Automatic photomonitoring analysis for spatiotemporal evaluation of rockfall failure hazard

The assessment of rockfall failure hazard in both spatial and temporal components is a critical task for risk assessment since it must rely on a complete and detailed inventory. Recently, rockfall hazard evaluation has often been carried out leveraging Terrestrial Laser Scanning (TLS) and drone-based photogrammetry for accurate rockfall detection. However, these techniques are time-consuming and costly, thus affecting the possibility of obtaining high temporal-resolution data.
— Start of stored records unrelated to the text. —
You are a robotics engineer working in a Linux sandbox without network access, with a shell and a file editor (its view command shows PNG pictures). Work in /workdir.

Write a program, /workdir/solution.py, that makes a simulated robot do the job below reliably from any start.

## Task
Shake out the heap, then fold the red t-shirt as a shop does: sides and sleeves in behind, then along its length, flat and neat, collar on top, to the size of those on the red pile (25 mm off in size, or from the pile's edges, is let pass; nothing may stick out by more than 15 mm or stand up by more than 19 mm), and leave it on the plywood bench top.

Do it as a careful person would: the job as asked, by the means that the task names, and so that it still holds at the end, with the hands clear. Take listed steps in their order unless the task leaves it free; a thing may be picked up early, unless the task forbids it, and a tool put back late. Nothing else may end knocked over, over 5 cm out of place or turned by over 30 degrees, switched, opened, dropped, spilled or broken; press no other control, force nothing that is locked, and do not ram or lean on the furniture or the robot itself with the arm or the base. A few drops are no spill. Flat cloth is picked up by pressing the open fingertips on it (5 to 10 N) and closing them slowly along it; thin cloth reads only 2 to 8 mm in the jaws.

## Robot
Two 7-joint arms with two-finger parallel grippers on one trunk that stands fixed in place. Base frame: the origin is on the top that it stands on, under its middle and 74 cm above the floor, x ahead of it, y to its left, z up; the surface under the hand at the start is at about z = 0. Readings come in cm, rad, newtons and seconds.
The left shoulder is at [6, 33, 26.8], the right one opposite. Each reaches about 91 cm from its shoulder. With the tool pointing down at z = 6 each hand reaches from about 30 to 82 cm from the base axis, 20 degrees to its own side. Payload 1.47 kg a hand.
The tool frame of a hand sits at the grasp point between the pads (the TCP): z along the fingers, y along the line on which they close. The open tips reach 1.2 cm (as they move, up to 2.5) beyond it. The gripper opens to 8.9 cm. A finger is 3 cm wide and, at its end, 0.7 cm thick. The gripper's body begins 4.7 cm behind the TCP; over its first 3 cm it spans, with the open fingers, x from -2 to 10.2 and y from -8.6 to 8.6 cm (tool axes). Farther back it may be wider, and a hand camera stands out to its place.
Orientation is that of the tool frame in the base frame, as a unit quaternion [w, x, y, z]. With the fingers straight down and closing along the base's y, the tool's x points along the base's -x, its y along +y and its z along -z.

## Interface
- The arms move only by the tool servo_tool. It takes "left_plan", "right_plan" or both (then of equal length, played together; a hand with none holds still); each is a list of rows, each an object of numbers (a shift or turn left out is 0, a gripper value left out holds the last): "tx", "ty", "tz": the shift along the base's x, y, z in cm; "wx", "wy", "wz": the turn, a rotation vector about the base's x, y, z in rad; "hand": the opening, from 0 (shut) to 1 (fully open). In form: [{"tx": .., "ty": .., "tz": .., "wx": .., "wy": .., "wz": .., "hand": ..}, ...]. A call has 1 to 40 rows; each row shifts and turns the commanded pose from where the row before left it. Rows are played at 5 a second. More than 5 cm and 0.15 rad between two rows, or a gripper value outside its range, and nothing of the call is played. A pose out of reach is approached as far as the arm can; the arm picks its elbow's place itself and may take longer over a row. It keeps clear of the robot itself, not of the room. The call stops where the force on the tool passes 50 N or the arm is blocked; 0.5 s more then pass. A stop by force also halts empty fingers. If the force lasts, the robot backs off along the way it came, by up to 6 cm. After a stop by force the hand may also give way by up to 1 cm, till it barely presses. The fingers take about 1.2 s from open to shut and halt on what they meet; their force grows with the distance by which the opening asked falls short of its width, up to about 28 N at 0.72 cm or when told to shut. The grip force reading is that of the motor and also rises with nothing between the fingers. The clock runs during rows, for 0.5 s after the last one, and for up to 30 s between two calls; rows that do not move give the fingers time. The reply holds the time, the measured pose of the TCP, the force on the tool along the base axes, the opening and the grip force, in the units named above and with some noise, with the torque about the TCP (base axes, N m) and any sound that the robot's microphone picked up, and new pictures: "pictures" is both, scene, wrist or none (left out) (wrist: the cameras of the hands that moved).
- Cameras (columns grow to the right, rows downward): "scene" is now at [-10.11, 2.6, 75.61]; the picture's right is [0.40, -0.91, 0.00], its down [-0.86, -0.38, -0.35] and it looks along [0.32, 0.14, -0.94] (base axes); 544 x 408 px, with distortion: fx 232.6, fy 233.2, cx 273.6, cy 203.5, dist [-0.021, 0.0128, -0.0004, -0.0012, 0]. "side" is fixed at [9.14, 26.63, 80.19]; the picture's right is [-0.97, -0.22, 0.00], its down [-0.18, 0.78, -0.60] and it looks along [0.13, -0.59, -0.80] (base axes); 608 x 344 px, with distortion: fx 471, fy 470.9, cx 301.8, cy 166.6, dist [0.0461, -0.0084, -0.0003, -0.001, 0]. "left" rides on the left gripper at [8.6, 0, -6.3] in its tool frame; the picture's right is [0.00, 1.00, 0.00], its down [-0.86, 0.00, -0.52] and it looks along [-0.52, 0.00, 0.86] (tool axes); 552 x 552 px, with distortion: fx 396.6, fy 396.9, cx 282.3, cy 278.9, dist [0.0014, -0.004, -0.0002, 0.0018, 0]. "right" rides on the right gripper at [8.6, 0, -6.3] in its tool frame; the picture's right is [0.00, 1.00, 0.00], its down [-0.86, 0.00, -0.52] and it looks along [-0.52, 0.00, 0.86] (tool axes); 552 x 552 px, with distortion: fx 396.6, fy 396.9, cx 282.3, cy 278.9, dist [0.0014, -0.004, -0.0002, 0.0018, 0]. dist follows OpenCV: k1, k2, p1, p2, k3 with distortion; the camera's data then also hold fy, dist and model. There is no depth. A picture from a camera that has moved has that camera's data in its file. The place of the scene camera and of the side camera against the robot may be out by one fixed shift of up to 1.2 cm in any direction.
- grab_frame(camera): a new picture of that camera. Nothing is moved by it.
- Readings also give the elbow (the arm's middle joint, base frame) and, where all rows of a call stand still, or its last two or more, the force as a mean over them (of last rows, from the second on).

In this framework, Photomonitoring is emerging as a new technology that uses digital images captured by optical sensors to automatically measure changes and displacements, reducing human effort and economic expenses while increasing the data acquisition frequency. In this study, we installed a remote 4G camera at the Poggio Baldi natural laboratory, monitoring the rock slope by regularly capturing photographs for 396 consecutive days. The automatic image processing pipeline, integrated with a 3D model of the slope, resulted in a multi-temporal rockfall inventory enriched by several attributes, such as the date and location of occurrence, magnitude estimation, and involved lithology. By exploiting these features, the spatiotemporal distribution of rockfalls was investigated using descriptive statistics, geospatial analysis, failure probability, and cumulative frequency-magnitude relationship. Accordingly, the analysis of the slope activity rate combined with cumulative frequency-magnitude relationships outlined the local influence of lithology and pelitic-arenaceous ratio in rockfall failure hazard.